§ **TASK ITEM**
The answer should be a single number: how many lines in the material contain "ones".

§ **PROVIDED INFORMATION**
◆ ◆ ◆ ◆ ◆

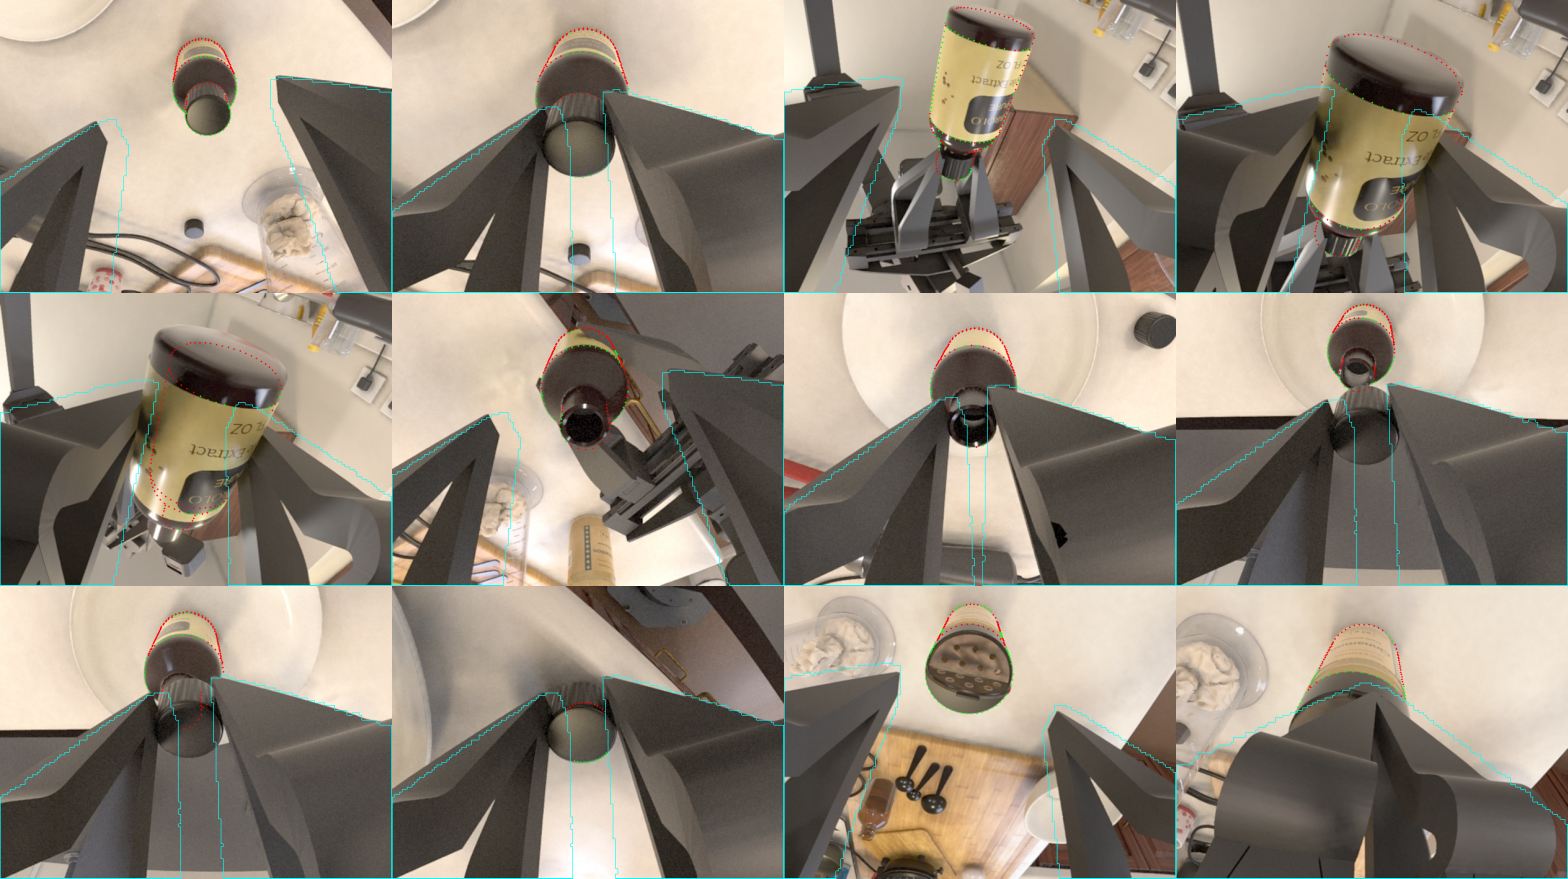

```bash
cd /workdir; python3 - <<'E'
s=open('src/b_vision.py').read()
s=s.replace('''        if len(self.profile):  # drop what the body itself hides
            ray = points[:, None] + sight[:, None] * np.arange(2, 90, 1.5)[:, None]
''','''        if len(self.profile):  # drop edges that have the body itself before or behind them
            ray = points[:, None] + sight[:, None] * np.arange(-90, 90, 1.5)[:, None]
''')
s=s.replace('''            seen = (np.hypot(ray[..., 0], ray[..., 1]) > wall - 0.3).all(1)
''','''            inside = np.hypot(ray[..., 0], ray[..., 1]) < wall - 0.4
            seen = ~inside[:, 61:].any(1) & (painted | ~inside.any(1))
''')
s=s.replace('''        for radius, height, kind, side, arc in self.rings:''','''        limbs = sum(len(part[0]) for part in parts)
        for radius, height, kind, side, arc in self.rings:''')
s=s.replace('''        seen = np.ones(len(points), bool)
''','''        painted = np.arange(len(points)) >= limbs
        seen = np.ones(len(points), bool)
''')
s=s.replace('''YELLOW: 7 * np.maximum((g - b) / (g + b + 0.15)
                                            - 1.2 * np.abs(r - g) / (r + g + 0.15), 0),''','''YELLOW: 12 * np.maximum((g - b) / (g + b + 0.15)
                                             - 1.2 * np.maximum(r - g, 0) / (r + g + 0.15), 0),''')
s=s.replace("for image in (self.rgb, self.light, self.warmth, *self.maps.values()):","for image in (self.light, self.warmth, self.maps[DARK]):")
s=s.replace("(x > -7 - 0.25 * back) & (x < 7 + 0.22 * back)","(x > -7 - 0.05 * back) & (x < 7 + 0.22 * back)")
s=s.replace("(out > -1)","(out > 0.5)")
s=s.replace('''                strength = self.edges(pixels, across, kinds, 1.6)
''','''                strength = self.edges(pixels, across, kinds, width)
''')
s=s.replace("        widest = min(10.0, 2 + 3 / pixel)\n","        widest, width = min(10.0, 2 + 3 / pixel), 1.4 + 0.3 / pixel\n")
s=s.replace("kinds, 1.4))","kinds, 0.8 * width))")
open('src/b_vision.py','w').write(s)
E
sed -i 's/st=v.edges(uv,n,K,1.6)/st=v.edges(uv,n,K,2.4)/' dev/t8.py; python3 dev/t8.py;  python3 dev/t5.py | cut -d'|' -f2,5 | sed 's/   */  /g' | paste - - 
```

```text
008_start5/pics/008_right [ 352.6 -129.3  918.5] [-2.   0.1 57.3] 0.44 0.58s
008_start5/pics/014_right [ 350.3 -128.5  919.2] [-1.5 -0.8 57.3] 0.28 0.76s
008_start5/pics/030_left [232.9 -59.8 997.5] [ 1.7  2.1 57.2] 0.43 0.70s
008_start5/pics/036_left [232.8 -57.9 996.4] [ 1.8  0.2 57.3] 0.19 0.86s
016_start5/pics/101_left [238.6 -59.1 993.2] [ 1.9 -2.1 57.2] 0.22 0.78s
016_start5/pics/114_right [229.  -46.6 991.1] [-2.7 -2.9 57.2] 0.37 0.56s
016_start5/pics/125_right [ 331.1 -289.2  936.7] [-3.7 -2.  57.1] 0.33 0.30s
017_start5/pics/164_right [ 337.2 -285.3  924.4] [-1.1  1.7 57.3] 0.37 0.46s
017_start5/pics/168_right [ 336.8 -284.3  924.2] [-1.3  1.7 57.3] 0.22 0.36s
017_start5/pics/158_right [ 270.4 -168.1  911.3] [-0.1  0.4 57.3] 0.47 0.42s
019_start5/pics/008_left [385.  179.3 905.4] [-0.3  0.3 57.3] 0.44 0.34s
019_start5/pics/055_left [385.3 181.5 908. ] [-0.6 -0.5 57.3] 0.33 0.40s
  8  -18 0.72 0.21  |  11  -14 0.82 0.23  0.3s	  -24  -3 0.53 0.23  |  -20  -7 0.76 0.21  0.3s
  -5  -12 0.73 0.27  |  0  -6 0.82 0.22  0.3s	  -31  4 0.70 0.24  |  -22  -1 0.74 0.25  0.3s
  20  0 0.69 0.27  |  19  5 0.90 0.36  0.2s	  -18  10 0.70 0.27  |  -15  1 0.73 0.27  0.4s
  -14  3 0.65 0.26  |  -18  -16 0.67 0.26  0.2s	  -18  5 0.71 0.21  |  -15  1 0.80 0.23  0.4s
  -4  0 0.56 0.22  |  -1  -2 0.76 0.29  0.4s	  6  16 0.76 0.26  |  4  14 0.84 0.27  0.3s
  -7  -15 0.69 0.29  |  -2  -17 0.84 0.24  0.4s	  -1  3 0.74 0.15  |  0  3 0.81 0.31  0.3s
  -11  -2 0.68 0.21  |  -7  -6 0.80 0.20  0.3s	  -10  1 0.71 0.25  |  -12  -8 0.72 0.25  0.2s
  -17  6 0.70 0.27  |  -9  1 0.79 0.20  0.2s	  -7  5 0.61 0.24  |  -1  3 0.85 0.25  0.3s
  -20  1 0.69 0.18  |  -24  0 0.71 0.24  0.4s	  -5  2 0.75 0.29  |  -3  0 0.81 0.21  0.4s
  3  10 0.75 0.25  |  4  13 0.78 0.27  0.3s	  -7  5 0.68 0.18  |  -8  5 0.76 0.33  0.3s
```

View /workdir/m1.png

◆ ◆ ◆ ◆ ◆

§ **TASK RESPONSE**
2